Calum worked his jaw left and right. “Well. I just want him to know that I’m proud of him. No matter what. Ye know?”
“I think so.”
“Your own father must be proud of you,” Calum said. “But I hope you don’t get in bother for that lost tent.”
Mungo turned his face away again. The wing mirror was cracked and affixed to the body with electrical tape.
“Ye’re a guid lad, David. I’ve chewed your ear enough.” The man patted Mungo’s knee. It was a heavy hand, possessive, and accustomed to being in control. Mungo flinched at the touch but the man’s hand didn’t linger. It didn’t ask for more. Mungo watched it return to the steering wheel. “Ye get a wee sleep if ye want to. I’ll wake ye when we get to town.”

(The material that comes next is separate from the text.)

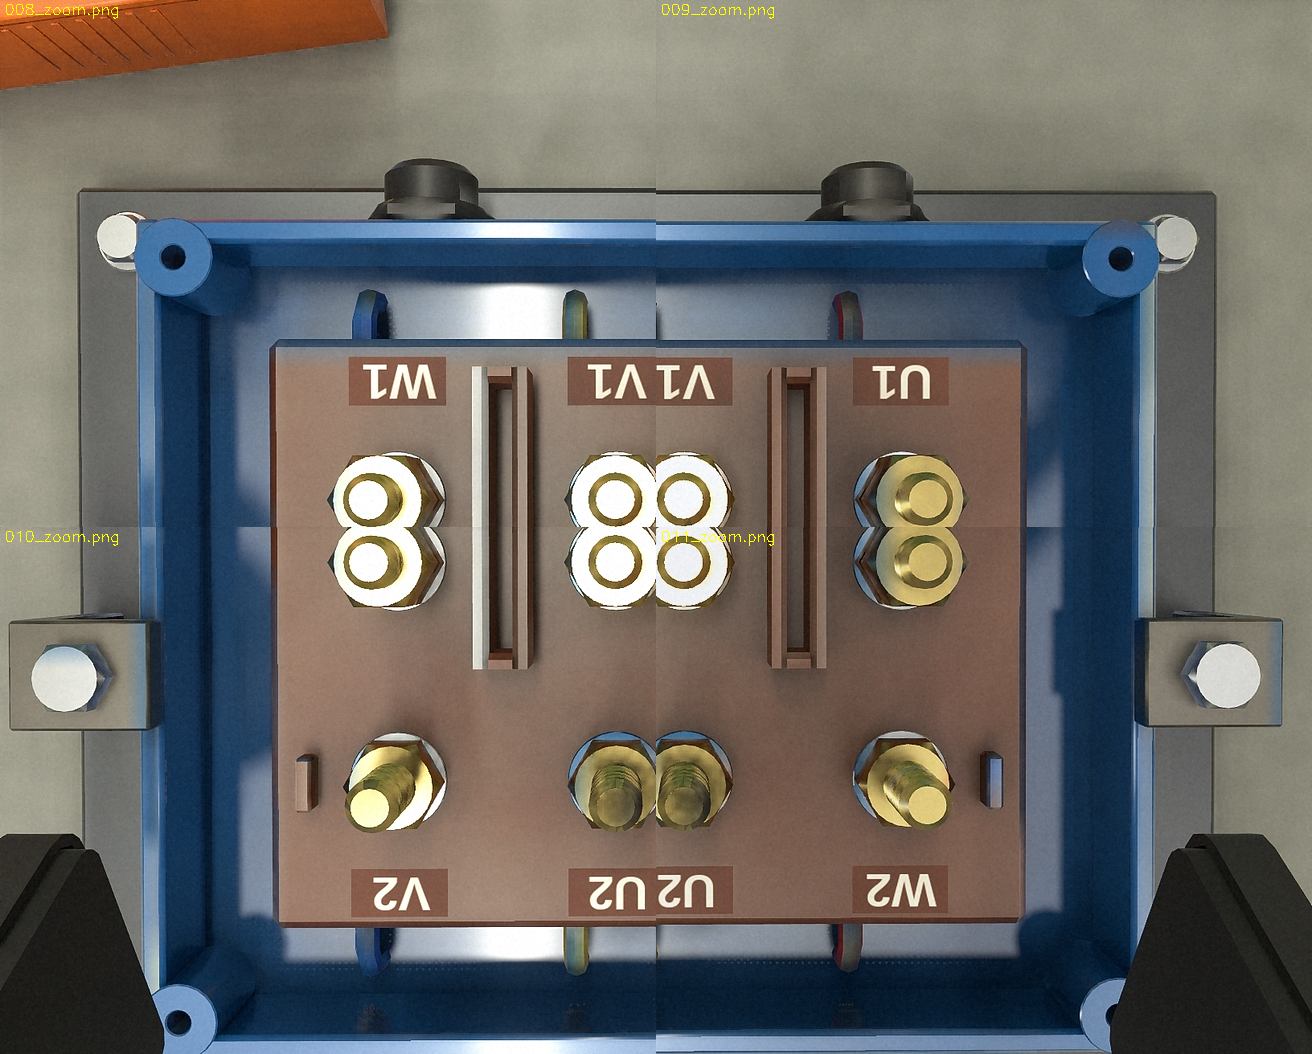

Mungo could smell the freshness of him now; the aftershave that smelled like every single nice thing the boy had ever inhaled, but crushed together all at once. Mungo laid his head against the headrest, and half-closed his eyes. Through the canopy of his lashes he considered the man’s fingernails again, pink and broad and healthy. There was a peek of pale unblemished skin where his shirt met his wrist. These were not hands that worked the land in all weather. They spoke of days sat reading books in the sun. If you could tell things about a person from only a hand, then Mungo would have to admit he was a little jealous. This man was worth more than a hundred-hundred of him. Life looked good and easy. Mungo could imagine that his sons loved him. And that he loved them in return.
TWENTY-EIGHT
It was the end of a long, muggy dusk by the time he reached Glasgow. It took eight hours of faithfully getting into cars and aboard buses he didn’t quite know the destination of, but he wasn’t afraid any longer.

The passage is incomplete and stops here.